Одна царапина заживала — появлялась другая. Иногда она прижимала большой палец к свежей ссадине сильнее, чем нужно, и держала, пока не проступала кровь.
В субботу отец взял трубку на минуту, спросил про воздух и про лес и назвал её ma petite étoile. Валери сказала, что всё хорошо, что она много гуляет и принимает таблетки.
Ложь заняла полторы секунды и не оставила ничего — ни тяжести, ни облегчения.
Она положила телефон и некоторое время сидела на лестнице, под фотографиями, глядя на девочку лет шести на садовой скамейке, отвернувшую плечо от камеры. Мать. Ей стало интересно — отстранённо, как бывает интересно про чужих людей, — в какой момент между той девочкой и женщиной в машине с цифрами что-то закрылось и больше не открывалось.
***
По вечерам она сидела в кабинете Артура.
Виктория ничего не сказала — только принесла туда вторую лампу и однажды, проходя мимо, заметила: «Если найдёшь его записные книжки, там половина по-латыни, он это делал, чтобы я не читала».
Кабинет за неделю перестал быть чужим. Валери разобрала два ящика и три полки; она уже знала, что в верхнем ящике справа лежат счета за электричество с семьдесят четвёртого года, что Артур подчёркивал в книгах карандашом и никогда чернилами, что он ставил на полях крестик там, где не соглашался, и «NB» там, где хотел вернуться.
По «Белой Розе» у него не было ничего.
Это и было странное. Не отсутствие бумаг — отсутствие бумаг у человека, который собрал всё остальное.
Валери разложила на столе то, что нашла за неделю, и посмотрела на это целиком.
Приходская книга, копия: крещение дочери садовника, 1841, «of the White Rose». Одна строка.
План наделов, копия: квадрат сто девять, обведён карандашом. Рукой Артура на полях: «влад. — см. реестр». Она сходила и посмотрела реестр: там стояла фамилия, вписанная шариковой ручкой поверх выцветших чернил, и Валери переписала её в тетрадь дважды, потому что с первого раза буквы складывались во что-то, чего не бывает.
Три письма в архив графства.

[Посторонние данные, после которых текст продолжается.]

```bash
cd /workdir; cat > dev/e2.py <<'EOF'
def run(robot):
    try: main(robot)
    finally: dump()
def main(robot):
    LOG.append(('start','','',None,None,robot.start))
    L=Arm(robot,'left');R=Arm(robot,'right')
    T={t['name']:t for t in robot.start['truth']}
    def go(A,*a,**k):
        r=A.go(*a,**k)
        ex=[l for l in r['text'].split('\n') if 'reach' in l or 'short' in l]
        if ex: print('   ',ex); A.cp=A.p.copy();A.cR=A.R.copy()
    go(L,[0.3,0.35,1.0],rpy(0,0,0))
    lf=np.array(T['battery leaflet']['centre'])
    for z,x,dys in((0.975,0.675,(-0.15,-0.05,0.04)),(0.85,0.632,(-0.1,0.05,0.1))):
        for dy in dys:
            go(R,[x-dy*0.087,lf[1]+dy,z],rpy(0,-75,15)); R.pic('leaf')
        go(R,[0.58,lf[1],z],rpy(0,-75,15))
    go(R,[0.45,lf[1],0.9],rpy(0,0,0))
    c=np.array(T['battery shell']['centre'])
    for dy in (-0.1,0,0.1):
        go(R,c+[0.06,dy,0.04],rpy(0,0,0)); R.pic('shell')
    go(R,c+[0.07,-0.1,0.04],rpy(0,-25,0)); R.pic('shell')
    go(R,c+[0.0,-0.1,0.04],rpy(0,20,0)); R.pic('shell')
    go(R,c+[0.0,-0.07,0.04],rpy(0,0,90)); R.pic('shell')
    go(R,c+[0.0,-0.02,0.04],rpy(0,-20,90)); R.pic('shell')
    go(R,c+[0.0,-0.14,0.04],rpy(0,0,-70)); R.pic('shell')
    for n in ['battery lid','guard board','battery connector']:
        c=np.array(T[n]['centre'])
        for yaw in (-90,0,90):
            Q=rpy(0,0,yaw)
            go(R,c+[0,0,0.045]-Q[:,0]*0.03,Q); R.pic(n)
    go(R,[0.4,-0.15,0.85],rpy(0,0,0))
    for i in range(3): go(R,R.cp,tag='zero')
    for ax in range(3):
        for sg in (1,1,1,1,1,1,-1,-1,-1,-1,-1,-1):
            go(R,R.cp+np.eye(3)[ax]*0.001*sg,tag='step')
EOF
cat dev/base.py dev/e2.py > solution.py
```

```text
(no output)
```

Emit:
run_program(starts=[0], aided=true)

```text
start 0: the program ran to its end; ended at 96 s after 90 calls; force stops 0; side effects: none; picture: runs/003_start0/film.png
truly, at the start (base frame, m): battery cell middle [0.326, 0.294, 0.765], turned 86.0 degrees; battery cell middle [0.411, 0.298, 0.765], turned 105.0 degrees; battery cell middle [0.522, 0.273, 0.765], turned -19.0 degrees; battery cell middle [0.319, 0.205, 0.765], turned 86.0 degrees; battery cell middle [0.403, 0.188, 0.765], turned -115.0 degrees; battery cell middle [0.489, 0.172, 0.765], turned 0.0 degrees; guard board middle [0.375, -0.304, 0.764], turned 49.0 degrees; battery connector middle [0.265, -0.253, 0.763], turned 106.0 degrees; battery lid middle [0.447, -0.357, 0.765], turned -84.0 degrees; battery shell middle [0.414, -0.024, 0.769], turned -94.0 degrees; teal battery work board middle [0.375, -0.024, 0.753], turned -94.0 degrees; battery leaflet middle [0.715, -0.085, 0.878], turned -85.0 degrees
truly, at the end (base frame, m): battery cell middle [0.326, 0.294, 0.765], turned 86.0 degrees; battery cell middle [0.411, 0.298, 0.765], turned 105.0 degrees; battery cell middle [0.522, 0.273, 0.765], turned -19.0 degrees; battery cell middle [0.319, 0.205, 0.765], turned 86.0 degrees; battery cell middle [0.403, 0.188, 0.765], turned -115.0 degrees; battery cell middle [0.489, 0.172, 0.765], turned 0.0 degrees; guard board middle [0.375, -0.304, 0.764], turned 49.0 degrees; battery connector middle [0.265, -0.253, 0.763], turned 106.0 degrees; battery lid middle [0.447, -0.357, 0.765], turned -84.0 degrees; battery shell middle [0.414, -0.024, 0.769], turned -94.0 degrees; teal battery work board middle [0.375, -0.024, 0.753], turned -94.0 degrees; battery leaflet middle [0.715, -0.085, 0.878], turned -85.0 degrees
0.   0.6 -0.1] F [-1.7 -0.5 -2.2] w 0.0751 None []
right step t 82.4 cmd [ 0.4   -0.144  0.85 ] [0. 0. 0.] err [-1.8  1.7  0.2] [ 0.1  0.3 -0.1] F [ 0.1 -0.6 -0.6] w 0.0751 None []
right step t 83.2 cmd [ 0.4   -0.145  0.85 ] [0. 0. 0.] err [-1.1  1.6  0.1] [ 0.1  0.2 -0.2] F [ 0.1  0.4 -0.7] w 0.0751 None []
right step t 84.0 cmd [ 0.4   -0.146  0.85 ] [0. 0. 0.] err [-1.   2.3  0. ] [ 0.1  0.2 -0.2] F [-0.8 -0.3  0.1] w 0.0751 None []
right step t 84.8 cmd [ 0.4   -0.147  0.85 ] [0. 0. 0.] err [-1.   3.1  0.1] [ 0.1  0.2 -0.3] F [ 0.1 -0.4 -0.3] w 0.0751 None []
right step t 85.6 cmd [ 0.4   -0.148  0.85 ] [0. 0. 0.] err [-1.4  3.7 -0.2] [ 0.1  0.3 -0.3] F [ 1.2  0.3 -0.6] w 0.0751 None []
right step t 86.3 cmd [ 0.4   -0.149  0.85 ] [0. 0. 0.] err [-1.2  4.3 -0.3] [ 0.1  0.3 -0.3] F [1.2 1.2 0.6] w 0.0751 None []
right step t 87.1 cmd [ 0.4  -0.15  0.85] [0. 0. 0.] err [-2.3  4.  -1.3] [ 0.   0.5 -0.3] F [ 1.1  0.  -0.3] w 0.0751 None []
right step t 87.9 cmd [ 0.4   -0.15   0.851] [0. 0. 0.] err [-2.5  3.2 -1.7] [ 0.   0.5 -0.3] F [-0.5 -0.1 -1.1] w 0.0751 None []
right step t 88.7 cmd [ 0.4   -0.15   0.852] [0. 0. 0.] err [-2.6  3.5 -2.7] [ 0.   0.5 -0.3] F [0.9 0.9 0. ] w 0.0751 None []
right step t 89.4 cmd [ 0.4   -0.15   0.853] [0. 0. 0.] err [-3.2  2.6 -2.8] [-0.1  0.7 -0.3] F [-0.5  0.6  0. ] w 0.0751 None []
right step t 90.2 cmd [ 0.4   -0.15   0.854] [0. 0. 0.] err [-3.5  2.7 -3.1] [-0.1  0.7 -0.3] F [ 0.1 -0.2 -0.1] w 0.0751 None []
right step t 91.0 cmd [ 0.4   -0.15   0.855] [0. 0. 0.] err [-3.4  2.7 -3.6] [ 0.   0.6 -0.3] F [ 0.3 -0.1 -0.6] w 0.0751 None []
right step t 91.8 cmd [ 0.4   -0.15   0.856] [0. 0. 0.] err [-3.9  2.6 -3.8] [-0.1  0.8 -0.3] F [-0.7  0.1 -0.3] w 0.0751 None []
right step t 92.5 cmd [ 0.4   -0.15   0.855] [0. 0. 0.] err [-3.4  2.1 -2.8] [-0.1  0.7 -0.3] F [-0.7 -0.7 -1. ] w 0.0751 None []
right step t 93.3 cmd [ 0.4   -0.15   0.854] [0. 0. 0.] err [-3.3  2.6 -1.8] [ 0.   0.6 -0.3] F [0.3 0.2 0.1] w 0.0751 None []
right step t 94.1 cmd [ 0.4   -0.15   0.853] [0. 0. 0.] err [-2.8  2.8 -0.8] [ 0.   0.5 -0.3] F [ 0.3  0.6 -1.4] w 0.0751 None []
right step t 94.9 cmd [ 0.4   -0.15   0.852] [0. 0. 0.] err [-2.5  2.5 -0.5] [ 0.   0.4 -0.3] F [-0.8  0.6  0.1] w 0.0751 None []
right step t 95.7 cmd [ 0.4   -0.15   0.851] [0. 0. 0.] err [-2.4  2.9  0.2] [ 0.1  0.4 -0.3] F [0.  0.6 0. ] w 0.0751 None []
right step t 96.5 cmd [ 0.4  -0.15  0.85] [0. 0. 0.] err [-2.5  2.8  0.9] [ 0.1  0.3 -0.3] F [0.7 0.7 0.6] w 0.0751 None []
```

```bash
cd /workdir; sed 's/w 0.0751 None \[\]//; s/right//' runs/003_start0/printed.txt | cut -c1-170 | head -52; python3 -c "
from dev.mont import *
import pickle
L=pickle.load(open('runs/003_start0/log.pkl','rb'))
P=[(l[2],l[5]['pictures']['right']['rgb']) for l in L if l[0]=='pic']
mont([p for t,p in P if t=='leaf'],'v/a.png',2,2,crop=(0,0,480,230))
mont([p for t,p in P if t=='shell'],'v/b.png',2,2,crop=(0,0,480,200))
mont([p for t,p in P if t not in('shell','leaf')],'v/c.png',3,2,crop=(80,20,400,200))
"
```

Копии под копирку, все три отправлены с интервалом в четыре месяца, все три вежливые: доктор Артур Сомерс просит уточнить, сохранились ли документы по такому-то владению, поскольку в приходских книгах имеются лакуны.
Один ответ. Формальный. «Сожалеем, по указанному владению материалы в фондах не значатся».
И его собственная пометка, карандашом, на обороте фотографии: «White Rose. Не значится».
Валери сидела над этим долго.
Дом стоит с тысяча восемьсот сорок первого. Двести лет владений, наследств, налогов, тяжб, ремонтов, свадеб, похорон — и одна строка про дочь садовника.
Кто-то вычистил остальное. Не сжёг, не потерял — вычистил, аккуратно, в разных местах и, судя по всему, не за один раз. Кто-то, кто мог сделать это в приходской книге, в архиве графства и в реестре наделов, — три разные конторы, и ни одна не открывает свои бумаги первому встречному.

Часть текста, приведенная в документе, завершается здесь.